Medina had gone off by himself, shrugging away the offers of company, and when he surfaced the next day, he was his old affable self again, the killings handled and put behind him. That was it about Medina, Dexter thought. He was a stone killer when the occasion called for it, but not a murderer. As brutal as the executions had been, they were just that: executions. A lesson taught. After that, the young American soldiers had enjoyed a bit more safety when carousing in the Saigon bars and whorehouses. Medina had known he would pay a personal price for doing the two kills and accepted the cost.

Whatever line was drawn in Medina's soul, he had never crossed it. All of his kills had been righteous. When Dexter considered it, he realized he probably respected Rick Medina more than any other person in the world. Medina had held to his code; Dexter himself had not, and he had spent all these years paying for his lapse.

If anyone could catch him, Medina could.

Knowing that gave extra life to the game.

Dexter finally rose silently to his feet. A glance at the stars told him roughly two hours had passed. It was time to lose the street bum disguise. It had worked for a long time, but Medina was on the scent now. The alleys and soup kitchens would be the first place he looked, so Dexter would have to make it a point not to be there. Too bad; street bums had an anonymity that almost no other group possessed, because people actively avoided looking at them. The cops didn't waste any time on them, and they in turn weren't likely to talk to cops about anything they saw. But there were other disguises that would serve him almost as well; the trick was to blend in with his background, whatever that background might be.

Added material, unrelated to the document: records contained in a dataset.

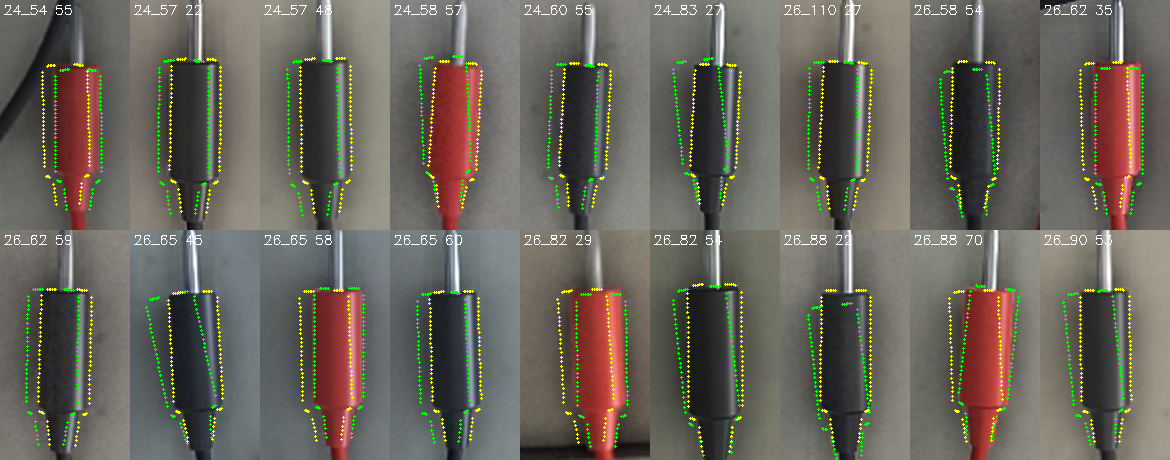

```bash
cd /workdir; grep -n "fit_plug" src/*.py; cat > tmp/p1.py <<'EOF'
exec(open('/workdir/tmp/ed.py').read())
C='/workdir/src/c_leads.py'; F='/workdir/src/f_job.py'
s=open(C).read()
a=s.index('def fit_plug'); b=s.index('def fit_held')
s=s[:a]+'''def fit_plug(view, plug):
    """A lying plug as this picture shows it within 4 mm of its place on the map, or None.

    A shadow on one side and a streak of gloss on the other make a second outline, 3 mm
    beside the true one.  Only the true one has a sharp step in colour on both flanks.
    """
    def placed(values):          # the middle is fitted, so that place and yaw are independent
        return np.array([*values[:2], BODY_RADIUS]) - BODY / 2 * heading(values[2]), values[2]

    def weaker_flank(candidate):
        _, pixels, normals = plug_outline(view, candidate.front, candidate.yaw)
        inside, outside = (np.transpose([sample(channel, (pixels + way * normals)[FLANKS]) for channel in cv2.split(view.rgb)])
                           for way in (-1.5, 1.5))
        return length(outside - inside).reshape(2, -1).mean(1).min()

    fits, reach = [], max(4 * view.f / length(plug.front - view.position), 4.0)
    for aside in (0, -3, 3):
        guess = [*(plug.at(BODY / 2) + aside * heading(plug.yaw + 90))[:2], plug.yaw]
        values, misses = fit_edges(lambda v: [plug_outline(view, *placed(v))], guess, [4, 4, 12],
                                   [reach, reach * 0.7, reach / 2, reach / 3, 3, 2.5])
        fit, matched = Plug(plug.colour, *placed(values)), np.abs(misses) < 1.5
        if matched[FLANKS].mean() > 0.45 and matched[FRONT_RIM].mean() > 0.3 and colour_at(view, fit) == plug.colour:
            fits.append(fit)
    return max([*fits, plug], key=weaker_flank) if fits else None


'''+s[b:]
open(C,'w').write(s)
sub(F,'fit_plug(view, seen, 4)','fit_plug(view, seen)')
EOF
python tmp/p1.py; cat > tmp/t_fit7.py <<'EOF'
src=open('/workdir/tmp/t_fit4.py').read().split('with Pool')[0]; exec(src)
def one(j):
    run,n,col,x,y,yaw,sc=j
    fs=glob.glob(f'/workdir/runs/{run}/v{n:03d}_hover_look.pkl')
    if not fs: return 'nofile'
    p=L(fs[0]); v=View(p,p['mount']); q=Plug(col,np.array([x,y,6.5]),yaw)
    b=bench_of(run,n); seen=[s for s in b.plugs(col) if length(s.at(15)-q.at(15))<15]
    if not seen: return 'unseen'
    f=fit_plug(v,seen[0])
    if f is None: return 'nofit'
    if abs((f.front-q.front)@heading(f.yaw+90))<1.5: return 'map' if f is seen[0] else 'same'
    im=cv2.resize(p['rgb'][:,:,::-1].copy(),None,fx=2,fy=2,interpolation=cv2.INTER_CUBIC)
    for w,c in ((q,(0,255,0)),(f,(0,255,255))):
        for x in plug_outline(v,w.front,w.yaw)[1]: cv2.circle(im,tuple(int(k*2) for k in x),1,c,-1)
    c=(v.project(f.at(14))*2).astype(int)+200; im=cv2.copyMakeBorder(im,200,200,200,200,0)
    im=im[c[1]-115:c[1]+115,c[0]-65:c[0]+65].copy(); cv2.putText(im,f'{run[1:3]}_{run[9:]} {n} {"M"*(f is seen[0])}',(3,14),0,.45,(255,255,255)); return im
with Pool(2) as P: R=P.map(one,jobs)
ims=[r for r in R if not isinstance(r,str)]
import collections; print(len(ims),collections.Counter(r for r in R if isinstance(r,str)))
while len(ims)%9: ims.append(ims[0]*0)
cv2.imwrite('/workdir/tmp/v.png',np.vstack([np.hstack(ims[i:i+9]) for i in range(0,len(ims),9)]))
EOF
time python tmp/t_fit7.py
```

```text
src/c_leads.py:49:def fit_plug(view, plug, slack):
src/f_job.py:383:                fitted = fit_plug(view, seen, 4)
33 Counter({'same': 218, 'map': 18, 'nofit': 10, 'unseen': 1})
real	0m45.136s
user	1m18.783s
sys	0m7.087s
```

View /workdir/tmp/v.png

New Orleans offered a rich variety of possibilities, and Dexter considered several of them as he took a circuitous route to the Quarter, which was always awake no matter the hour or the day. After crisscrossing St. Charles a couple of times, doubling back, always checking, he finally reached Carondelet. All the time, he watched his flank, alert to any sign of a tail, but saw nothing suspicious. He now went straight down Carondelet and crossed Canal, where Carondelet became Bourbon Street. Tourists still strolled the uneven pavements, newly emerged from the restaurants and bars and strip joints. Some were obviously drunk, holding plastic cups sloshing with beer or Hurricanes. More than a few wore cheap plastic necklaces in a variety of colors, and sequined masks were evident as well, though Mardi Gras was months past.

The bar lights glittered on the wet pavement, and jazz wailed out of the open doors of the bars, colliding with the more discordant, driving beats coming from the strip joints, where bored-looking dancers, both male and female, gyrated their hips and humped poles and pretended to be sexy.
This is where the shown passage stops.